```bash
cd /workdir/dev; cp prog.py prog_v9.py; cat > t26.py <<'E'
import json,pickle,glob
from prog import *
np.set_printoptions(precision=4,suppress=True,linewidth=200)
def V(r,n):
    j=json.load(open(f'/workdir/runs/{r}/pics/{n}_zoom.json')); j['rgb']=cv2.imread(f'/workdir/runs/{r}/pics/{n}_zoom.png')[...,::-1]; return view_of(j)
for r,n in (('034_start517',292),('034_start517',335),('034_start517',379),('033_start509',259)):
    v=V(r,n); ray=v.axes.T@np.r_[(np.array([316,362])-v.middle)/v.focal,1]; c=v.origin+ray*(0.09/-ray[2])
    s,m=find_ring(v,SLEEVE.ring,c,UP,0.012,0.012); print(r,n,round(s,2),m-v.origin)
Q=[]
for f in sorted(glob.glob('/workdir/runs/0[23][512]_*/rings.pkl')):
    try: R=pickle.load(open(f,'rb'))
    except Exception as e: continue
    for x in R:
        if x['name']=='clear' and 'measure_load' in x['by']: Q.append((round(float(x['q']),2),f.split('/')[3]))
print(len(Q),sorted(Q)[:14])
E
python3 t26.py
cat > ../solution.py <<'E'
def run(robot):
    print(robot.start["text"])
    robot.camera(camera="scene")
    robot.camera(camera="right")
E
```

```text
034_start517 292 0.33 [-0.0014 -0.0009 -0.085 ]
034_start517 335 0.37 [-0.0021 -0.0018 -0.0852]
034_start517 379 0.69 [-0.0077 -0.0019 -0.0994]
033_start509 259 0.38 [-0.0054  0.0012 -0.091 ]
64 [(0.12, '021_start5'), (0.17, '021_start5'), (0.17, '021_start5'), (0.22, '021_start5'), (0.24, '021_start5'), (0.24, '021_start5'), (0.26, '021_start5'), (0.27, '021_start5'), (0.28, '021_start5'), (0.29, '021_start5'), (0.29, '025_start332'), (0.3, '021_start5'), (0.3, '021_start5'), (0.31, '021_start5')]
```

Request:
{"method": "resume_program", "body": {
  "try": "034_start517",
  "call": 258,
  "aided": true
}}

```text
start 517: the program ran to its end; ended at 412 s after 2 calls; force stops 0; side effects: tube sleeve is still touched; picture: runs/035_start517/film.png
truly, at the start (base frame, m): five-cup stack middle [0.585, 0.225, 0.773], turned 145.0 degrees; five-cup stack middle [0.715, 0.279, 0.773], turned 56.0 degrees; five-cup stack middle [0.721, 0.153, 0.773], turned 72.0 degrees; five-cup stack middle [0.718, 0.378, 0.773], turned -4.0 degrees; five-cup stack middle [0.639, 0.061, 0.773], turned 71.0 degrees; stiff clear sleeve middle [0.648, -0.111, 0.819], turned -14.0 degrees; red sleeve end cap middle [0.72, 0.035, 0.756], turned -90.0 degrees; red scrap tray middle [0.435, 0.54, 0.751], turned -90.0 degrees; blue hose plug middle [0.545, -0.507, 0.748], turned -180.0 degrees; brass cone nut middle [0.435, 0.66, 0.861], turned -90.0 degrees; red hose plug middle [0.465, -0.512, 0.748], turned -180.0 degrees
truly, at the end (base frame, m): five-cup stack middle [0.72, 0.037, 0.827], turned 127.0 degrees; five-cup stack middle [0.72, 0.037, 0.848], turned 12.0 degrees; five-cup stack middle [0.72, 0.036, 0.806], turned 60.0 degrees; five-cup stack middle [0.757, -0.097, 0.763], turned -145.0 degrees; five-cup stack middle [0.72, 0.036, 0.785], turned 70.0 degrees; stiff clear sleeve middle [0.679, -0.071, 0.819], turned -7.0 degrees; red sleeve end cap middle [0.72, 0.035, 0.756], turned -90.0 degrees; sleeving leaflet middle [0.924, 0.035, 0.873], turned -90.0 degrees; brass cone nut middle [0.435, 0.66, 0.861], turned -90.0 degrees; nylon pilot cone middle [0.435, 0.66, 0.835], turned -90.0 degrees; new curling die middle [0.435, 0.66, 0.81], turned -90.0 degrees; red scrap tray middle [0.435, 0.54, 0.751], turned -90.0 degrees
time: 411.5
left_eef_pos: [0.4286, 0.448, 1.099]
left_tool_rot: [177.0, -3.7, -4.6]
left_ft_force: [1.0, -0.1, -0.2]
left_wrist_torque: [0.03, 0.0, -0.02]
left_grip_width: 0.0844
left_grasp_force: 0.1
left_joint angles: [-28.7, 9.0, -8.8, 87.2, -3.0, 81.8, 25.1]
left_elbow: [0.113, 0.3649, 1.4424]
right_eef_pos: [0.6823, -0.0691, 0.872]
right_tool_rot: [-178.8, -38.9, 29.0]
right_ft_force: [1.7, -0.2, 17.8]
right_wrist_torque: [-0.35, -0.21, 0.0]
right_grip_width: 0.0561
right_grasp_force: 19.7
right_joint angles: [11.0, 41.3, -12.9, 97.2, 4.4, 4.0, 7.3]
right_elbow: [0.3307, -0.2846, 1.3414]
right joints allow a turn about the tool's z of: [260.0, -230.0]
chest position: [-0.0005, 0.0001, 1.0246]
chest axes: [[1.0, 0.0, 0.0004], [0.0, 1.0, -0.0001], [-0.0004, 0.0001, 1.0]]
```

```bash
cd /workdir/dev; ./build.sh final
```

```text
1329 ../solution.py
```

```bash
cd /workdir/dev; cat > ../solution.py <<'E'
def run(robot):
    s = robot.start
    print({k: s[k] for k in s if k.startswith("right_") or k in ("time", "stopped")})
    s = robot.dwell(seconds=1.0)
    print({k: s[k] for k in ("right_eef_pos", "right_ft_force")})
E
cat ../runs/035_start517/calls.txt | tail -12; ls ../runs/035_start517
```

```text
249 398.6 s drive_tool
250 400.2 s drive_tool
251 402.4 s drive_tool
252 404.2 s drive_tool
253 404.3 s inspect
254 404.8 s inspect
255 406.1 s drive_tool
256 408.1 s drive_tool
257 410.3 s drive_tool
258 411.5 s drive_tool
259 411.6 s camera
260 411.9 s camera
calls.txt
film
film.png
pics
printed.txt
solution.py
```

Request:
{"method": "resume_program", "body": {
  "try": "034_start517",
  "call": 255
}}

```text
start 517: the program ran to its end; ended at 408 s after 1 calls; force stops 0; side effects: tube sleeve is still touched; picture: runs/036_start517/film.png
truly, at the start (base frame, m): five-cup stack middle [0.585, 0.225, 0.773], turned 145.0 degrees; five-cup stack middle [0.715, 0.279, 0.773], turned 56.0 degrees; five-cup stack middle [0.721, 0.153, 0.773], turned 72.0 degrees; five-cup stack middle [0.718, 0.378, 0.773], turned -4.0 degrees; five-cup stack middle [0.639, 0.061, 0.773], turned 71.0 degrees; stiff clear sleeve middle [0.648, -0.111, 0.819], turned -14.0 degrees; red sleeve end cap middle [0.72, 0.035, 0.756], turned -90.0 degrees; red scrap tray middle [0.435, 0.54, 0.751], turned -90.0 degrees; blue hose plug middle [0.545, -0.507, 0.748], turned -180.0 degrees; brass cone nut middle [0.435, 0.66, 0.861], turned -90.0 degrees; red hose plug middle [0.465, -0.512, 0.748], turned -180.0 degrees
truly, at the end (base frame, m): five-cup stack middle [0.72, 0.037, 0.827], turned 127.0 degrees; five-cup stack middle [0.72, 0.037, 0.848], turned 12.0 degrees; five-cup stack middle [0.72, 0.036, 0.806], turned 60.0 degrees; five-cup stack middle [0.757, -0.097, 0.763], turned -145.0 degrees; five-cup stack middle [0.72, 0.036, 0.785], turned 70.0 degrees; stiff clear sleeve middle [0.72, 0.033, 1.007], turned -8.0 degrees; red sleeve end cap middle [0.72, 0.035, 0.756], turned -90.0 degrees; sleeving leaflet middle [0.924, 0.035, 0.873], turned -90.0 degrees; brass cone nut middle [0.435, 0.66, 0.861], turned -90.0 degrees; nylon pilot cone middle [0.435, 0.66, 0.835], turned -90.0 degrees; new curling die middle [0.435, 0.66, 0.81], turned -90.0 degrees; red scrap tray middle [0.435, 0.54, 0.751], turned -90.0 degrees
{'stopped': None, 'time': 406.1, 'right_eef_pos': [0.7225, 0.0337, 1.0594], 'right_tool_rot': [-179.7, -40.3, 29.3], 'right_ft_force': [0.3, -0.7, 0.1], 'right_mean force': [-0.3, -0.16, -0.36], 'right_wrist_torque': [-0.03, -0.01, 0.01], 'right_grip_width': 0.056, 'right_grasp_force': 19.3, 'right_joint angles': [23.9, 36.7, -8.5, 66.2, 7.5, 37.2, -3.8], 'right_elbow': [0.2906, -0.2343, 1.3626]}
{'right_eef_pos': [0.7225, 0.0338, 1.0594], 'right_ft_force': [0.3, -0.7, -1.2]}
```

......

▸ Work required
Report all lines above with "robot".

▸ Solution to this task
def run(robot):
    print(robot.start["text"])
    robot.camera(camera="scene")
    robot.camera(camera="right")
def run(robot):
    s = robot.start
    s = robot.dwell(seconds=1.0)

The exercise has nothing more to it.